The capstan was located on the deck between the mainmast and mizzenmast, the empty sockets of the drumhead like the gaps in a mouth lacking half its teeth. They looked down through the dirty windows of the skylight. No glimmer of light was visible in the gun room below. A belaying pin lay on the deck. Aft of the mizzenmast, the spokes of the double-wheeled helm protruded like skeletal fingers, the twelve-foot tiller a bone stripped of flesh.
They moved to the gunwales, Adams to port and Robinson to starboard, and walked forward to the bow. Shadowing Adams, Billings averted his eyes from the coats and trousers dangling from the hoary ratlines like the corpses of hanged criminals. Robinson knelt and wiped away dirt and ice from the small round windows in the deck timbers. The cabins below were dark.
Adams stopped and pointed. “Mister Robinson.”
The main hatchway was open.
The two men went to the hatchway and looked down. Nothing was visible in the blackness below. Robinson knelt by the hatchway and placed his face in the opening.
“Hallo!”
The murk below swallowed his voice. Both men cocked their heads and listened. Silence. The hairs on Robinson’s forearms rose. He swung his legs out over the hatchway and descended the companion ladder. The rungs were slippery in his hands, and he paused on each crosspiece so as not to fall. Adams climbed down the ladder after him. Billings knelt at the hatchway and looked down but made no move to follow them.

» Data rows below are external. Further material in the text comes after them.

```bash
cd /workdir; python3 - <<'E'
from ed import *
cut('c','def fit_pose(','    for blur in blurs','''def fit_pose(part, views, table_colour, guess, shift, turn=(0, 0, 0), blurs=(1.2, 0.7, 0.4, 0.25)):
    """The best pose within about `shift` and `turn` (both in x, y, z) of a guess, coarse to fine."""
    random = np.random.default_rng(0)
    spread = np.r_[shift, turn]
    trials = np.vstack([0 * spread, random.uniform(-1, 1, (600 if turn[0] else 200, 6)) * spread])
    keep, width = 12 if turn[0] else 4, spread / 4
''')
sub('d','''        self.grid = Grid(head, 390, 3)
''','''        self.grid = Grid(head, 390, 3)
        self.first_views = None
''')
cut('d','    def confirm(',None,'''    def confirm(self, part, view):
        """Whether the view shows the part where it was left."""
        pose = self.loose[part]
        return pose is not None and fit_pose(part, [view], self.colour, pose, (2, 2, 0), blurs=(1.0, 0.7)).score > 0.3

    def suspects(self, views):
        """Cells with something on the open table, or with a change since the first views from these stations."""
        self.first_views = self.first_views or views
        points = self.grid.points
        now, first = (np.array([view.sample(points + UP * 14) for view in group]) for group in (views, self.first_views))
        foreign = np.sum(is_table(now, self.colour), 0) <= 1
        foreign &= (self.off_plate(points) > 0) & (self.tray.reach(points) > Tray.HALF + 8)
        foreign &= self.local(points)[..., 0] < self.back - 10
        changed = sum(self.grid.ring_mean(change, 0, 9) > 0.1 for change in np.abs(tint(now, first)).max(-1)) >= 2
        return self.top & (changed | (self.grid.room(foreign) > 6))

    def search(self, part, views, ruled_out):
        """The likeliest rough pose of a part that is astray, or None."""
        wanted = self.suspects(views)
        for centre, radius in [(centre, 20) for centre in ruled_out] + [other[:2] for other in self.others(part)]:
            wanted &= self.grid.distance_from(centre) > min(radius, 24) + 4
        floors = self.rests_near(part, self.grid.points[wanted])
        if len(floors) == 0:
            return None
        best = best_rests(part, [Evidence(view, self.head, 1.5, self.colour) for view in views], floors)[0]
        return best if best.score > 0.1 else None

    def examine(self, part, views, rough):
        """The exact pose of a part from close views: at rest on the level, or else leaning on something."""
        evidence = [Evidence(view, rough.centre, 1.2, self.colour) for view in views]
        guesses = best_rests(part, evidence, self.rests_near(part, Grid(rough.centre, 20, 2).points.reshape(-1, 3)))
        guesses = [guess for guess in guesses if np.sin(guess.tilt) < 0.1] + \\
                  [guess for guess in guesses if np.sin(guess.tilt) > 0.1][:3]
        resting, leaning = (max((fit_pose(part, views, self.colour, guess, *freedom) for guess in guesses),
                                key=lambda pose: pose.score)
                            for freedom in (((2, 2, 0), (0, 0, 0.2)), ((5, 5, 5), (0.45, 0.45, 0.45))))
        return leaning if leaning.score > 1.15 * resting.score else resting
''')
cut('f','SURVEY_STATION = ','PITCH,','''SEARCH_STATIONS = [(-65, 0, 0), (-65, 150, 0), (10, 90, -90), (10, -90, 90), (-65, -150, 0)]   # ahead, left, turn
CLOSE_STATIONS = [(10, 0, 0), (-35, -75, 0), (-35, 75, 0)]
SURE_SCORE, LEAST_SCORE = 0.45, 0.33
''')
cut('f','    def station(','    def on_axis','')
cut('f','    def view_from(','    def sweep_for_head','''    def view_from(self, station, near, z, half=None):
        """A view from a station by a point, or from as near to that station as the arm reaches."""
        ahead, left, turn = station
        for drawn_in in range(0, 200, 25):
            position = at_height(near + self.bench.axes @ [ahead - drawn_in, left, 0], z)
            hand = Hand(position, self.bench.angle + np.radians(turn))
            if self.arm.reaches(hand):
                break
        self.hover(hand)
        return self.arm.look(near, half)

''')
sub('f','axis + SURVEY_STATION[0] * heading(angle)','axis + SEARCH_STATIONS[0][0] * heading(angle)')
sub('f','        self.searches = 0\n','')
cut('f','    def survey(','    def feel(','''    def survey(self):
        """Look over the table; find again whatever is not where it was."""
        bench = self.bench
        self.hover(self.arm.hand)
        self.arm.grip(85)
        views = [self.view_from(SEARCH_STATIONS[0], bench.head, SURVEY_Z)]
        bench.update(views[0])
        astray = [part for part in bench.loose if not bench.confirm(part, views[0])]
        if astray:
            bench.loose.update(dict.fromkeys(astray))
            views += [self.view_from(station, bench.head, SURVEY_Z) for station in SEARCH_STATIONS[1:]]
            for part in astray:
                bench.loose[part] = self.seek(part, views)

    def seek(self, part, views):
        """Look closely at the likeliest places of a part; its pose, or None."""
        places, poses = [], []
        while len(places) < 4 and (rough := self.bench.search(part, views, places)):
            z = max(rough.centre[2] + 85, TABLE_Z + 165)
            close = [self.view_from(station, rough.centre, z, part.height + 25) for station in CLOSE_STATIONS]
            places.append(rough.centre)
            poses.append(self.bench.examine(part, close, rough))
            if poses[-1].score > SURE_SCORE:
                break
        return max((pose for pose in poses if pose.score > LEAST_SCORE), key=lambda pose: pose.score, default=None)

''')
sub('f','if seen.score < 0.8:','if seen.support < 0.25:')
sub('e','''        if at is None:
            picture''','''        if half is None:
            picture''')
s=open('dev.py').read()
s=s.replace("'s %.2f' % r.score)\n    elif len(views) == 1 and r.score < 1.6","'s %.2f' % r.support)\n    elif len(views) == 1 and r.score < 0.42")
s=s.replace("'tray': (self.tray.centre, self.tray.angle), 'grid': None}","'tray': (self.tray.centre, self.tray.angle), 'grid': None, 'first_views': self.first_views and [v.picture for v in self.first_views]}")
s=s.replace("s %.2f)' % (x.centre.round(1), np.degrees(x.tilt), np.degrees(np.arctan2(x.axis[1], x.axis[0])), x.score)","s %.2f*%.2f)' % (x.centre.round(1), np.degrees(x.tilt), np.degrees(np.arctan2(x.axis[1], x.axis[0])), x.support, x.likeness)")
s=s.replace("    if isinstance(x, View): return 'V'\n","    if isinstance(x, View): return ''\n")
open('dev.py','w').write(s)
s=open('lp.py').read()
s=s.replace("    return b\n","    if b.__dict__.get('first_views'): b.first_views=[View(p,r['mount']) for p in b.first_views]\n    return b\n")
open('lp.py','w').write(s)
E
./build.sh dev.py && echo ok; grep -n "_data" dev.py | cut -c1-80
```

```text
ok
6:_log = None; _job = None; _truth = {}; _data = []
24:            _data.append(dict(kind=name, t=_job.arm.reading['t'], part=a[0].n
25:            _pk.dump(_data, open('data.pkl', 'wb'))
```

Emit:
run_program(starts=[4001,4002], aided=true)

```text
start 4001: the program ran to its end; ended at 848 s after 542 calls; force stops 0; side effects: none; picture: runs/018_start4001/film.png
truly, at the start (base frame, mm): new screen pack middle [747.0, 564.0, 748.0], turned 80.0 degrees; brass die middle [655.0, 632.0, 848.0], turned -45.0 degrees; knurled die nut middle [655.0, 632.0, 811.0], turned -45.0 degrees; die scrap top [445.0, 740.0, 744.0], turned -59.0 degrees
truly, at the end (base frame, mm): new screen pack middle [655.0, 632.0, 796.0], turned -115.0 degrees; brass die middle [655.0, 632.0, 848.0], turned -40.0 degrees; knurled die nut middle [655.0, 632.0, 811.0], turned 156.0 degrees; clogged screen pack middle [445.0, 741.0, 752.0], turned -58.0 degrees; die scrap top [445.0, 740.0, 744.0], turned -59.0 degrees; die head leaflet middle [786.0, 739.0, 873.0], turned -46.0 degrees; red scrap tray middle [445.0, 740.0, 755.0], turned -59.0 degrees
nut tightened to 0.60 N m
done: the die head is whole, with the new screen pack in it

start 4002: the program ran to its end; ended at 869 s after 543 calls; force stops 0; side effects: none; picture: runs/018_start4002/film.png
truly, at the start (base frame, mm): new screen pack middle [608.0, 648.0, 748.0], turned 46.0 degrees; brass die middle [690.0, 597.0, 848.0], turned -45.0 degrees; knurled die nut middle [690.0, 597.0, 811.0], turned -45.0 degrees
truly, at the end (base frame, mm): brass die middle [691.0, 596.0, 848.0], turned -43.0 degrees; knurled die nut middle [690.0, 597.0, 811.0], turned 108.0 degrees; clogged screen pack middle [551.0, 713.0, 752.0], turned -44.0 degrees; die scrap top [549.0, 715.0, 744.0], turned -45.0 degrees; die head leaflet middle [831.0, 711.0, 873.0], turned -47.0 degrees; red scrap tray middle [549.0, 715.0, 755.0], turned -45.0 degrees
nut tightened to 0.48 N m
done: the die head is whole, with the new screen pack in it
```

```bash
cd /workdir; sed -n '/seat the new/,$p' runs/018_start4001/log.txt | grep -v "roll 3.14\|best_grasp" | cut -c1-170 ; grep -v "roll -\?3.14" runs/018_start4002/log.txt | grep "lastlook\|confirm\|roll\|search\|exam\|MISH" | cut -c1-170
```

At the bottom of the ladder, the sound of the wind was far away above Robinson’s head. He and Adams stood listening, allowing their eyes to adjust to the gloom. Light fell in a shaft from the main hatch. No candles or lamps. The odour of mildew and woodsmoke. Behind them a timber creaked.
Robinson turned.
A tall figure stood before them at the edge of the shaft of light, a resurrected cadaver stepping from a tomb. Motes of dust swirled around him. His face was gaunt and drawn, the whites of his red-rimmed eyes bright against the grimy, wrinkled skin. His hair was ragged and filthy, his beard a tangled nest of brown and grey below sharp cheekbones. He wore a stained sweater beneath a long coat hanging loosely from his shoulders. Robinson winced at the stench of excrement.
The man’s mouth hung open. He stared with wide eyes, his lips trembling. He held out both his hands, groping like a blind man. Robinson was dazed, speechless, shivering with disgust as the man’s fingertips caressed his beard.
When the man’s voice came, it was something old and unused, a faint rasp like fingernails across sandpaper.
“Are you here?” he whispered. “Are you real?”
The man gripped Robinson’s hand and ran the other hand up to his shoulder, squeezing it. His touch was as light as a bird’s. A tear described his ravaged cheek.
Finally, Robinson could speak. “We are here,” he said. “Lieutenant Robinson and Assistant Surgeon Adams from HMS Investigator . Captain Bird is at Port Leopold.”
The man’s eyes rolled up, and his knees buckled. Robinson caught him before he fell. Despite the man’s height, his body was like a child’s.